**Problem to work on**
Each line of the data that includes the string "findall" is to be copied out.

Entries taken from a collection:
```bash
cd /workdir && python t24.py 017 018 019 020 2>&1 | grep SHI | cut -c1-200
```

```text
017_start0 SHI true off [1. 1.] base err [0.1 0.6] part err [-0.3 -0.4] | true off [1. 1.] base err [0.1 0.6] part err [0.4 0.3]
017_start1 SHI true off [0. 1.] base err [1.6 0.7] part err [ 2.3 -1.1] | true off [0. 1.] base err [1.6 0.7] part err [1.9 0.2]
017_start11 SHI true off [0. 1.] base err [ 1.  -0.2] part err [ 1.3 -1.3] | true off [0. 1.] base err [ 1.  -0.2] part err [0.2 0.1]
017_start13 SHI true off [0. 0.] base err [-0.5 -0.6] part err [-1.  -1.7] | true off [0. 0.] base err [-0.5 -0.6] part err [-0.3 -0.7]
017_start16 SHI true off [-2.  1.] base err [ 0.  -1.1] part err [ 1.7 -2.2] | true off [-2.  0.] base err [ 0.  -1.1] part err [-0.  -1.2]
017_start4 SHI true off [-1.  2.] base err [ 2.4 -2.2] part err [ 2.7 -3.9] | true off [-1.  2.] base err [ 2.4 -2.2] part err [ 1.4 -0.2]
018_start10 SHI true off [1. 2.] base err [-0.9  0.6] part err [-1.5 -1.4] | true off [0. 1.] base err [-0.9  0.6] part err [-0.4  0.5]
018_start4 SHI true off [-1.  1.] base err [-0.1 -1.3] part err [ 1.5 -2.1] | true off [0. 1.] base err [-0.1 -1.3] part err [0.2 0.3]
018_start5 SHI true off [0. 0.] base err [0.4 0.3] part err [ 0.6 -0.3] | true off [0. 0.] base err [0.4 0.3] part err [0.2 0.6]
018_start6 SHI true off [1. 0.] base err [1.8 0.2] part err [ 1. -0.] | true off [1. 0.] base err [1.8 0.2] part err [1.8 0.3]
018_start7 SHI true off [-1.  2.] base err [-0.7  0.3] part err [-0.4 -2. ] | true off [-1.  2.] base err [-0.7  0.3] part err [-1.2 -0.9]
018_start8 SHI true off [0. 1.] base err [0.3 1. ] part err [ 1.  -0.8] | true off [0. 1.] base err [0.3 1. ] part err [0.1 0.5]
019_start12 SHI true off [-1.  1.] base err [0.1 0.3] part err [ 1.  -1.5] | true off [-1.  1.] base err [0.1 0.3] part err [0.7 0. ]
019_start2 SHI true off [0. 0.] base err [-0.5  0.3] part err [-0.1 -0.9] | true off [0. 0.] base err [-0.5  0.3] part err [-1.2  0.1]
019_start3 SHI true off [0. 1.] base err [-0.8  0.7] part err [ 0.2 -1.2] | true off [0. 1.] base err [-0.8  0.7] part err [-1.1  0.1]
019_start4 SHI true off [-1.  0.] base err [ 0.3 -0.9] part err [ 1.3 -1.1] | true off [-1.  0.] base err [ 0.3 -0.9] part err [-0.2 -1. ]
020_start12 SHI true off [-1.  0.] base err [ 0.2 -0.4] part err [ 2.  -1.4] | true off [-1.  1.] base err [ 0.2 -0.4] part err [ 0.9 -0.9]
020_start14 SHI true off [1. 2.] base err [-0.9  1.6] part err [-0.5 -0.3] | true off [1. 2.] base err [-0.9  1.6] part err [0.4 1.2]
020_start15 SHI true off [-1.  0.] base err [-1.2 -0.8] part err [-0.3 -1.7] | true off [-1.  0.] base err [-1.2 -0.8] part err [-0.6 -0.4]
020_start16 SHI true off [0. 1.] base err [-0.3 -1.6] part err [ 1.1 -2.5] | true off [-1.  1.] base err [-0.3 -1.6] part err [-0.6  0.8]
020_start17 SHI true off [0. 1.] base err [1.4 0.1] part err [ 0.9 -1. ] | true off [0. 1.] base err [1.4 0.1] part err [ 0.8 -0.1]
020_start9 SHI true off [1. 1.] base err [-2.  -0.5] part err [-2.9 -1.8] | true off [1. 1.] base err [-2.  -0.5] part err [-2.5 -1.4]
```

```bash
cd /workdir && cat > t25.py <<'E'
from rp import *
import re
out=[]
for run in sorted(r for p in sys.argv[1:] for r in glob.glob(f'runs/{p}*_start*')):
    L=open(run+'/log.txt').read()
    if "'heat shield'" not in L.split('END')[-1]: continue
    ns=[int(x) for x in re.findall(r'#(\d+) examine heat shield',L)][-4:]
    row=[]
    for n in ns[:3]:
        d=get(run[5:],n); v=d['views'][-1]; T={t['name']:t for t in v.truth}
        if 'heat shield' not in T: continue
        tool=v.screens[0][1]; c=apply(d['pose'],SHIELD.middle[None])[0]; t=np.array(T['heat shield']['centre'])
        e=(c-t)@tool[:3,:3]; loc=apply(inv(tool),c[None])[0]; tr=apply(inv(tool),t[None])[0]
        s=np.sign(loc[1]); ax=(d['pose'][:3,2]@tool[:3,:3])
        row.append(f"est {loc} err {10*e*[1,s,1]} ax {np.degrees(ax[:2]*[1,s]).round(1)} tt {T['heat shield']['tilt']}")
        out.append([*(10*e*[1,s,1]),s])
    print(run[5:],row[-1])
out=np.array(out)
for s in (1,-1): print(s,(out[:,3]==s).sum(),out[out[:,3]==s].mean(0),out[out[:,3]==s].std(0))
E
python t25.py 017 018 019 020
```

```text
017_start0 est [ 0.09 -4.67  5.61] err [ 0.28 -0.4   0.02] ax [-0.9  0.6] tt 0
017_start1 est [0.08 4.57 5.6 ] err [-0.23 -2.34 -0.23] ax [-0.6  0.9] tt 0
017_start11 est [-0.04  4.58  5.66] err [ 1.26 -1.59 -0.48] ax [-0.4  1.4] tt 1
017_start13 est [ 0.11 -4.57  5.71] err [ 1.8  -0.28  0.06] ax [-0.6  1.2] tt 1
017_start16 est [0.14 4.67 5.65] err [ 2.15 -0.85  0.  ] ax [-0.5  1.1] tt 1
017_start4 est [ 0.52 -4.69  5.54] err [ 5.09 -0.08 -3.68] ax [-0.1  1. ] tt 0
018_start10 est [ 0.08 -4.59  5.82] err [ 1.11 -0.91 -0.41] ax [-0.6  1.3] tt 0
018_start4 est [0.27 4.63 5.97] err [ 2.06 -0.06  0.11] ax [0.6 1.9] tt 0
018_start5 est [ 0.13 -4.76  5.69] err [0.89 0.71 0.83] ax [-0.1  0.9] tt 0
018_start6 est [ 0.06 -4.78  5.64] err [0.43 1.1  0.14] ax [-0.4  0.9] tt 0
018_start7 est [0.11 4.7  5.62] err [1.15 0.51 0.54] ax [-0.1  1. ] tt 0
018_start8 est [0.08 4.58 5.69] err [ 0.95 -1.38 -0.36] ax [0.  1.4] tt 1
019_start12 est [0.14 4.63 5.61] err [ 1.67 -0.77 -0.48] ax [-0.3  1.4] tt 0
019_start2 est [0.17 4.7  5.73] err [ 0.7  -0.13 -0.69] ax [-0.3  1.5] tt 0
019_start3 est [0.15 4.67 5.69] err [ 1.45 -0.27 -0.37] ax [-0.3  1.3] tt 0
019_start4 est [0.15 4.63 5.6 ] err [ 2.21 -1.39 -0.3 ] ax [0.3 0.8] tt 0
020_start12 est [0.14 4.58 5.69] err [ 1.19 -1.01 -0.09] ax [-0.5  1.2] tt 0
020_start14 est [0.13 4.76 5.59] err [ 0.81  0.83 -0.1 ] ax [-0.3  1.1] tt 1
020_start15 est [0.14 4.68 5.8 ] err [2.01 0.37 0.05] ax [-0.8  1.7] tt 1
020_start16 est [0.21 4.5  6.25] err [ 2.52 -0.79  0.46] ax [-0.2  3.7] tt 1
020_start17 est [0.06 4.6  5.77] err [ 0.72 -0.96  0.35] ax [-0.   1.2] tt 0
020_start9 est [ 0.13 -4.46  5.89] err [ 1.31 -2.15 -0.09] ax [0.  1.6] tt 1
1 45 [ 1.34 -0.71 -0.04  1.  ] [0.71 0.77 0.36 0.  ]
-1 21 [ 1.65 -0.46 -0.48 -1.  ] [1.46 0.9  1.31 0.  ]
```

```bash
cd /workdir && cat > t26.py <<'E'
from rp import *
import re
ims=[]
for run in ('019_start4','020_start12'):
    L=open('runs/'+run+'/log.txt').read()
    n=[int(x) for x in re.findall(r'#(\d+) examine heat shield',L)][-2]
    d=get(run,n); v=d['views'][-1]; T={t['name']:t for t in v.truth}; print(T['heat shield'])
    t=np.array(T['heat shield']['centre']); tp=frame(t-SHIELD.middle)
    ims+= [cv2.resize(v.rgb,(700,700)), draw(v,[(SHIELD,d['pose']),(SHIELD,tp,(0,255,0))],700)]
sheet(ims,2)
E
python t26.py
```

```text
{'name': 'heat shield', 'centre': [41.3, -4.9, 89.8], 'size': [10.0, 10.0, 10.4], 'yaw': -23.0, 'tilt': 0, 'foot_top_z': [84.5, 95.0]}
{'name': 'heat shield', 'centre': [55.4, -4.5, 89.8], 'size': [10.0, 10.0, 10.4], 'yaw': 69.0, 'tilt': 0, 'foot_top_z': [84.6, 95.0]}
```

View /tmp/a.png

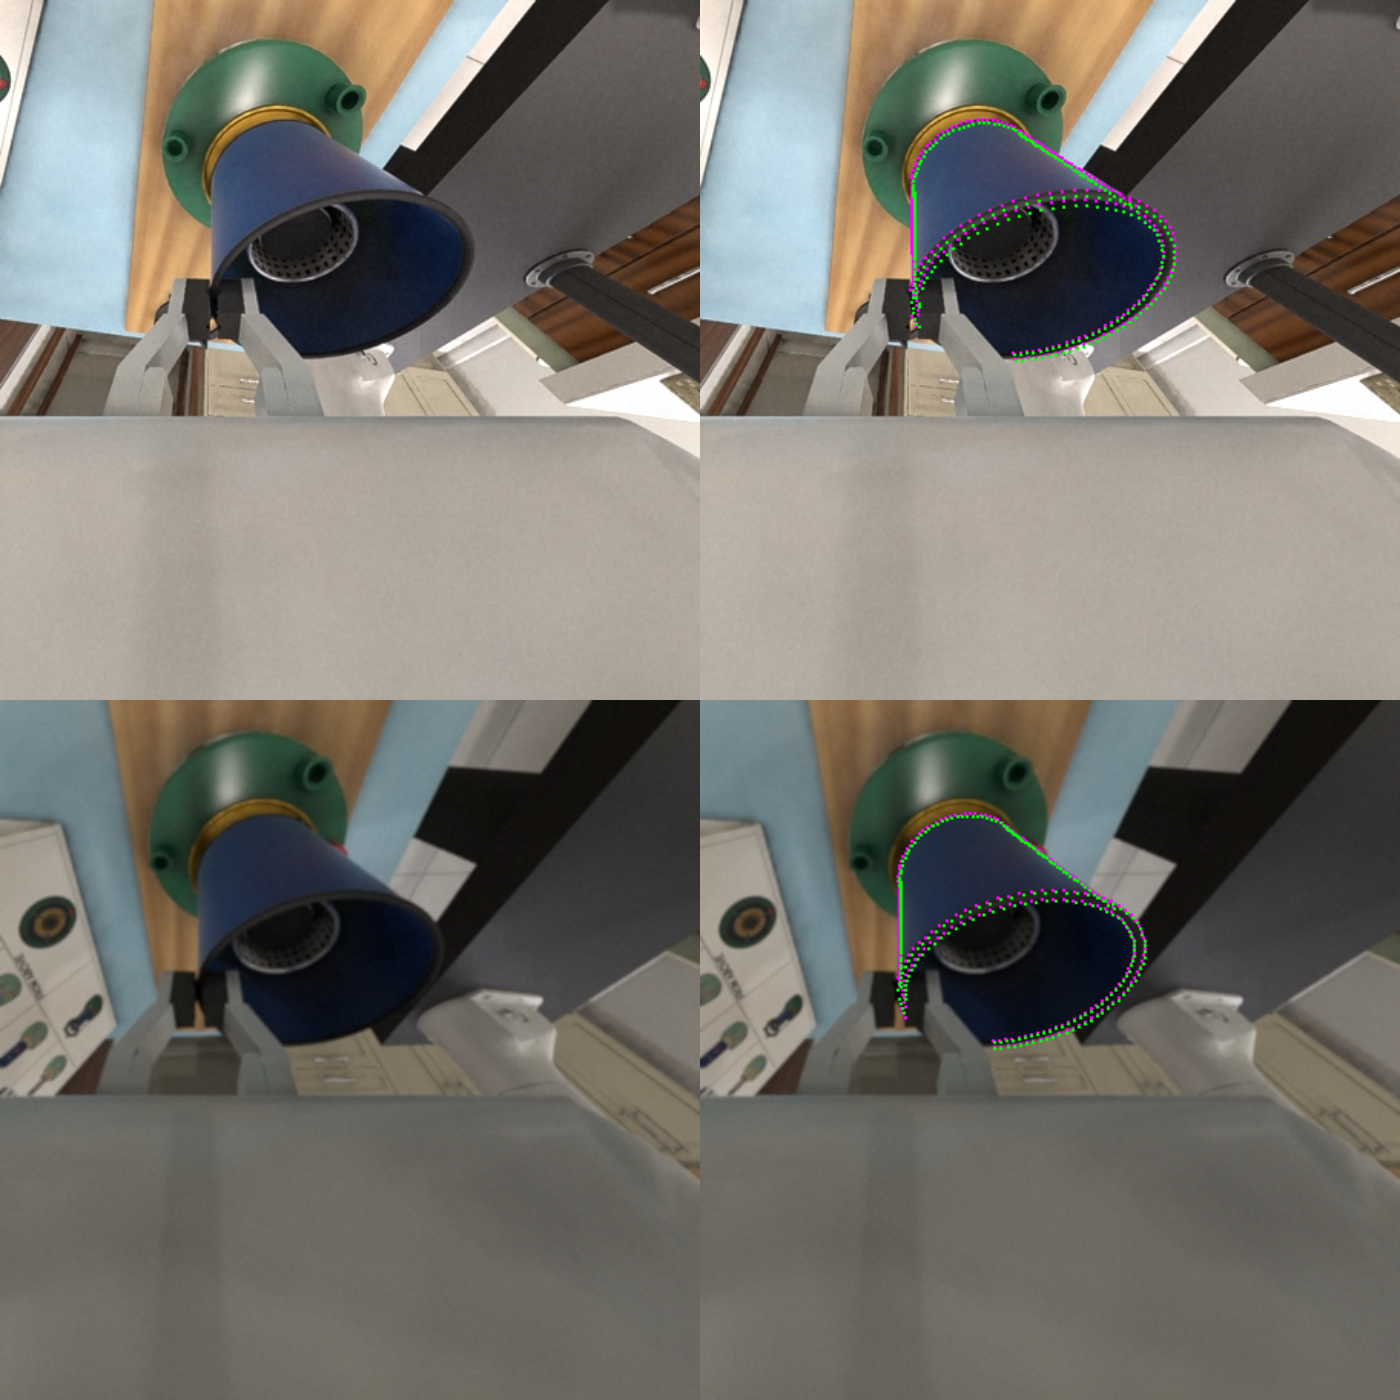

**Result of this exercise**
    ns=[int(x) for x in re.findall(r'#(\d+) examine heat shield',L)][-4:]
    n=[int(x) for x in re.findall(r'#(\d+) examine heat shield',L)][-2]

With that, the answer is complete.